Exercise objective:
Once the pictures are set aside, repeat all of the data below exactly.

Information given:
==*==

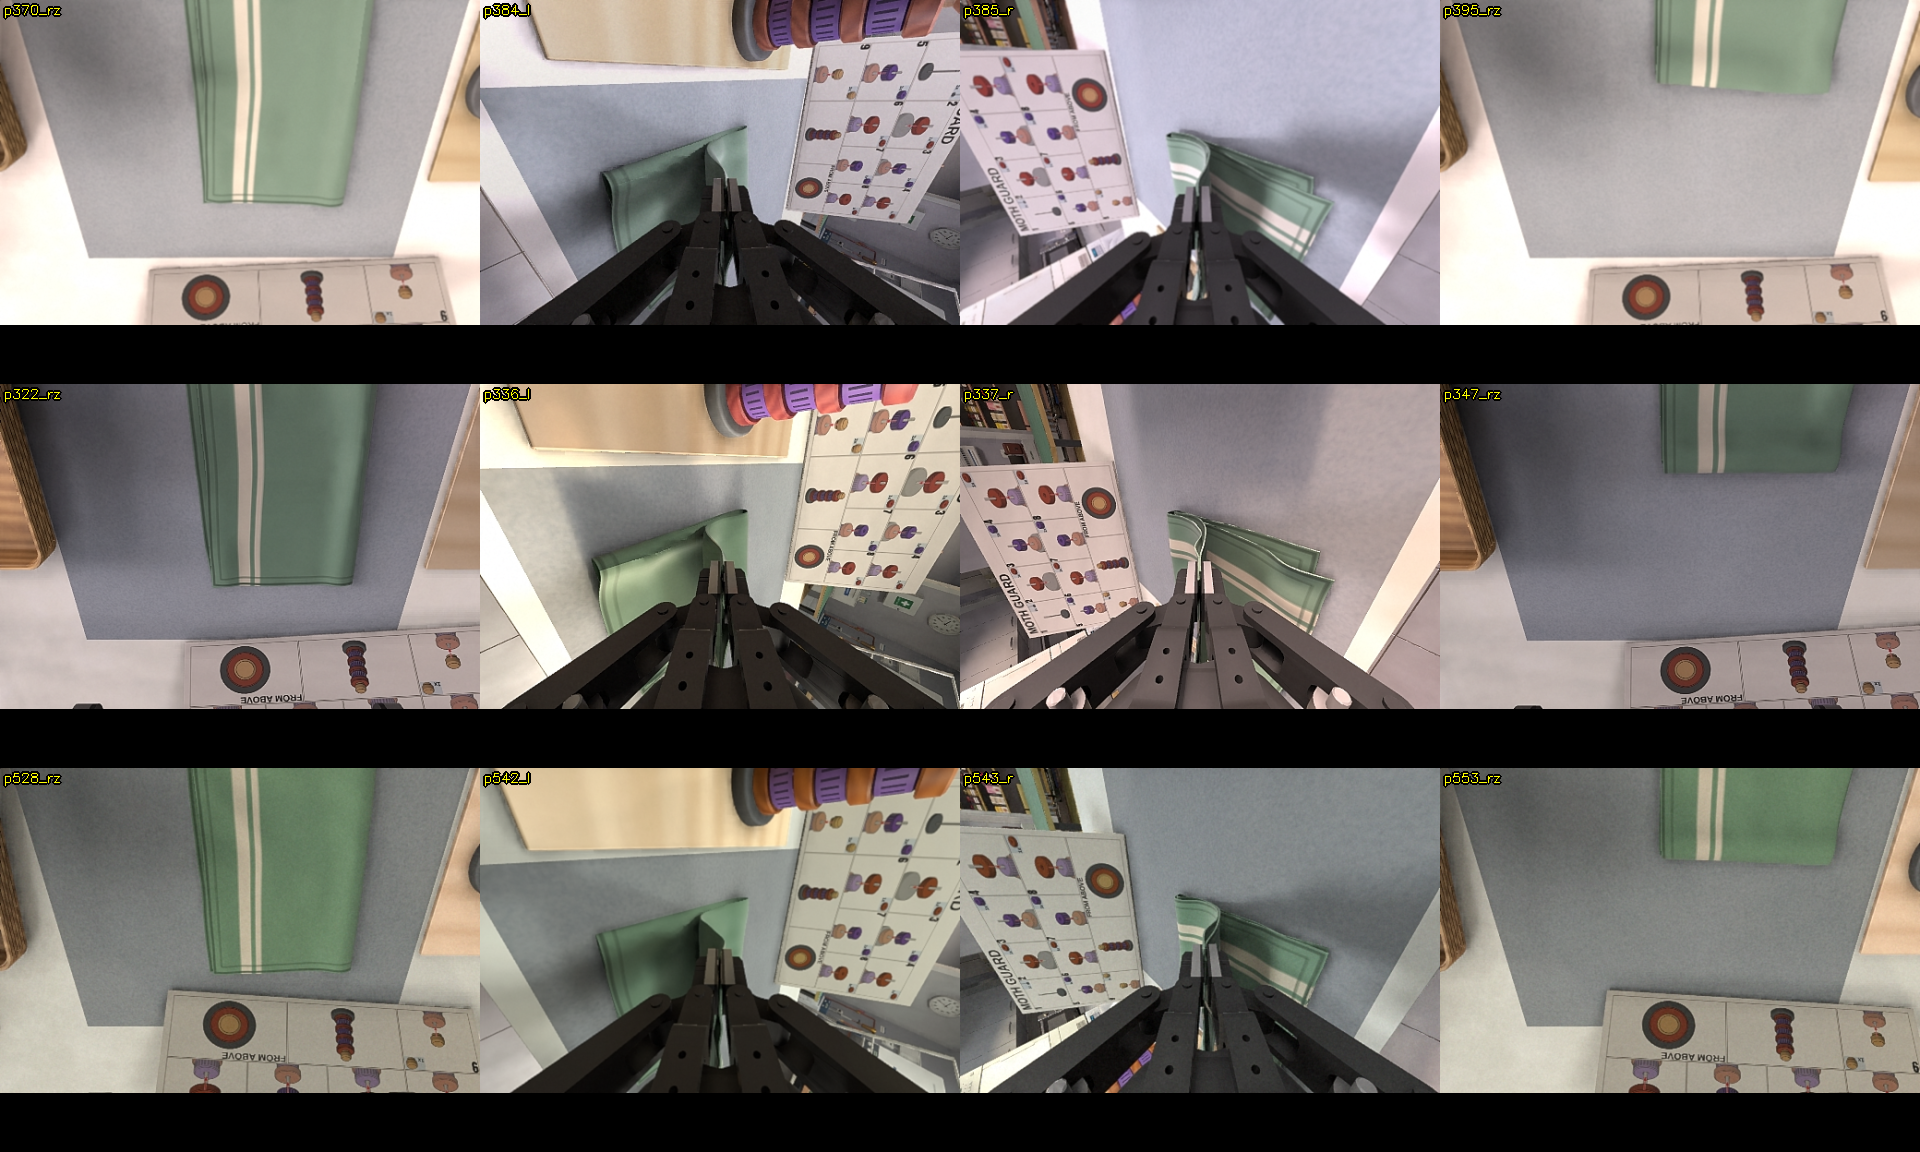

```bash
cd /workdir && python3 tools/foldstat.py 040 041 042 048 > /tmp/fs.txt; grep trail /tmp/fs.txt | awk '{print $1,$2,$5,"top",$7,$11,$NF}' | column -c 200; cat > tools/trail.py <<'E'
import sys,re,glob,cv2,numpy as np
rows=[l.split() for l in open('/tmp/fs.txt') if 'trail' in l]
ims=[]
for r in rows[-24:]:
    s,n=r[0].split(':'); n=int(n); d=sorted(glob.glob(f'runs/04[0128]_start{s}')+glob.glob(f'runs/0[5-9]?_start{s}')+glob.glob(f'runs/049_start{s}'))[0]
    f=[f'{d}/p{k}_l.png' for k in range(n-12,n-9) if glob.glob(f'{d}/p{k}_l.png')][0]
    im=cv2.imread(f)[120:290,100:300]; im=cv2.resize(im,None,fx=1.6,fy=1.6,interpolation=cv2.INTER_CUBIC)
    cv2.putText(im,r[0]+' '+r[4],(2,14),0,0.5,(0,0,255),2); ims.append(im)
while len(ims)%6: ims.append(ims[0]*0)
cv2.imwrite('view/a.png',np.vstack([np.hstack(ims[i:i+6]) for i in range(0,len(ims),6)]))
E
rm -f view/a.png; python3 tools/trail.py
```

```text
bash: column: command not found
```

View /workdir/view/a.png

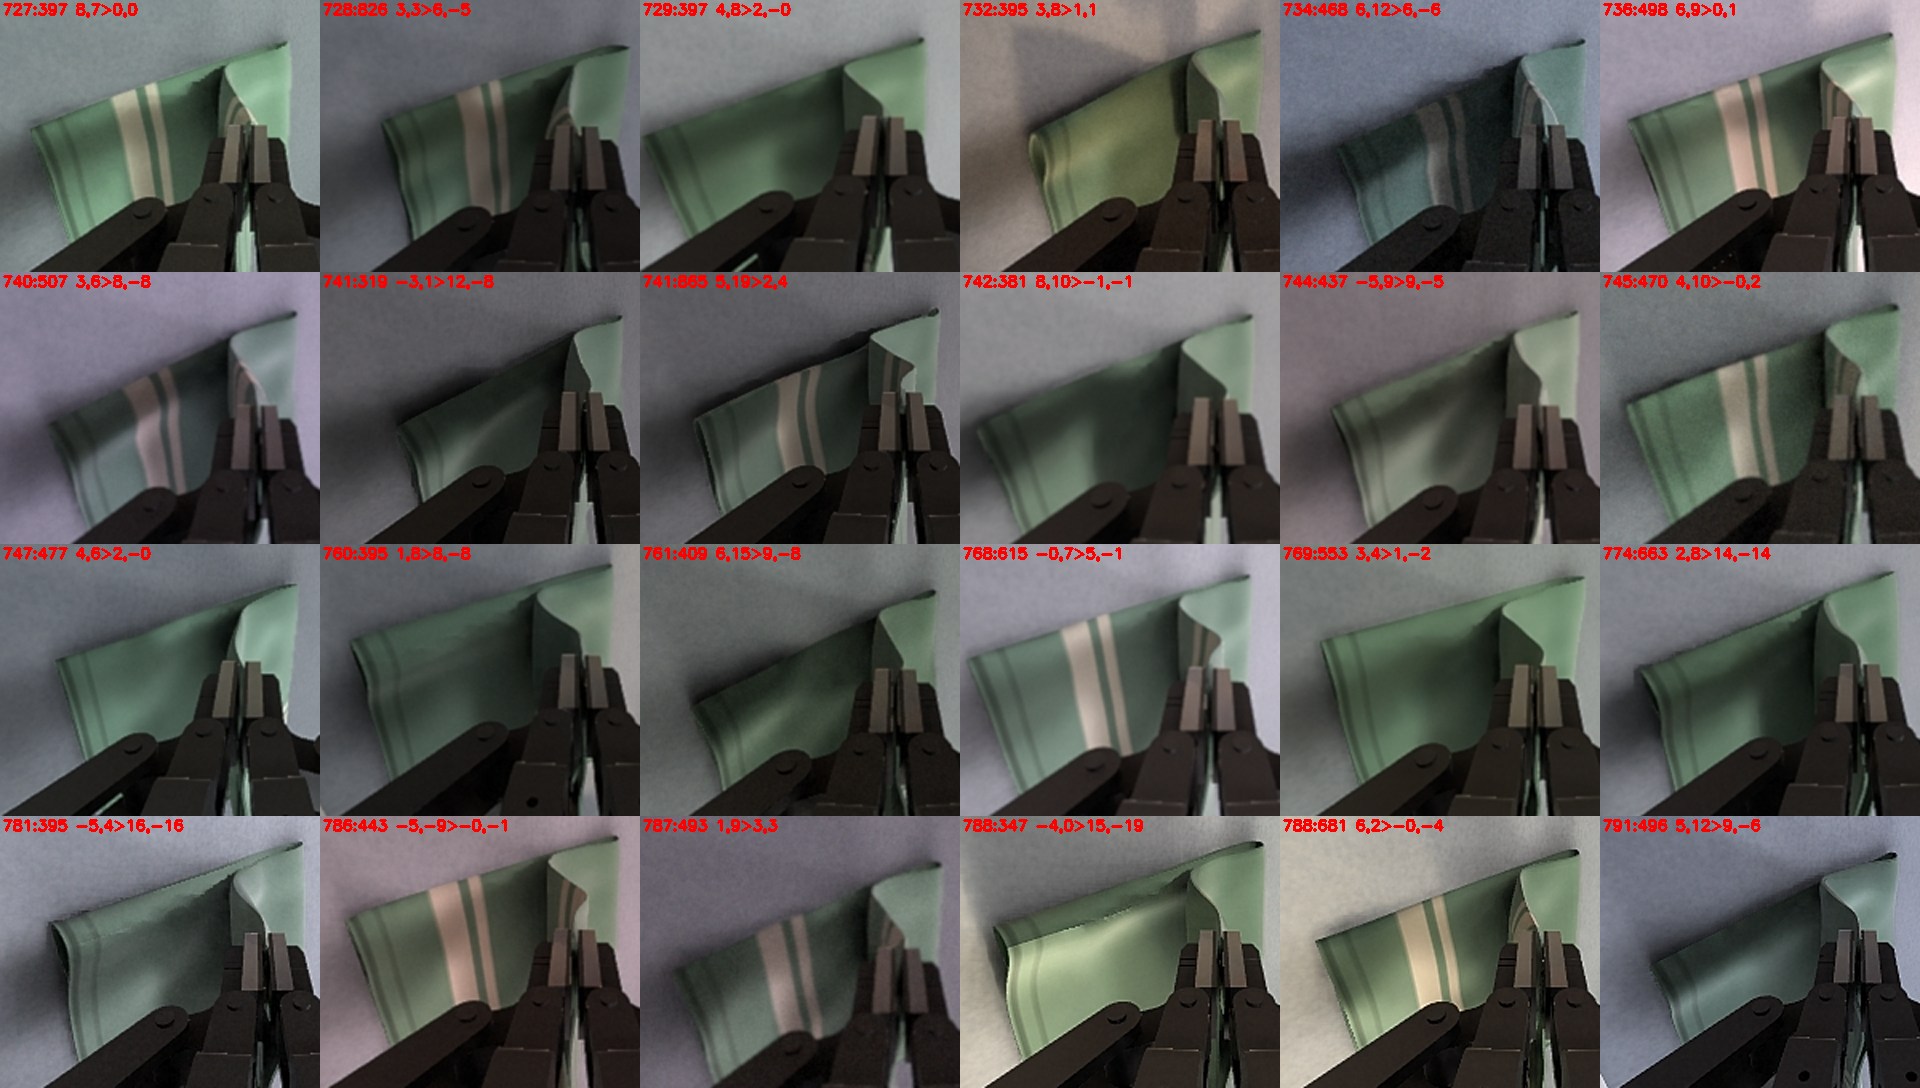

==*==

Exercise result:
```bash
cd /workdir && python3 tools/foldstat.py 040 041 042 048 > /tmp/fs.txt; grep trail /tmp/fs.txt | awk '{print $1,$2,$5,"top",$7,$11,$NF}' | column -c 200; cat > tools/trail.py <<'E'
import sys,re,glob,cv2,numpy as np
rows=[l.split() for l in open('/tmp/fs.txt') if 'trail' in l]
ims=[]
for r in rows[-24:]:
    s,n=r[0].split(':'); n=int(n); d=sorted(glob.glob(f'runs/04[0128]_start{s}')+glob.glob(f'runs/0[5-9]?_start{s}')+glob.glob(f'runs/049_start{s}'))[0]
    f=[f'{d}/p{k}_l.png' for k in range(n-12,n-9) if glob.glob(f'{d}/p{k}_l.png')][0]
    im=cv2.imread(f)[120:290,100:300]; im=cv2.resize(im,None,fx=1.6,fy=1.6,interpolation=cv2.INTER_CUBIC)
    cv2.putText(im,r[0]+' '+r[4],(2,14),0,0.5,(0,0,255),2); ims.append(im)
while len(ims)%6: ims.append(ims[0]*0)
cv2.imwrite('view/a.png',np.vstack([np.hstack(ims[i:i+6]) for i in range(0,len(ims),6)]))
E
rm -f view/a.png; python3 tools/trail.py
```

```text
bash: column: command not found
```

View /workdir/view/a.png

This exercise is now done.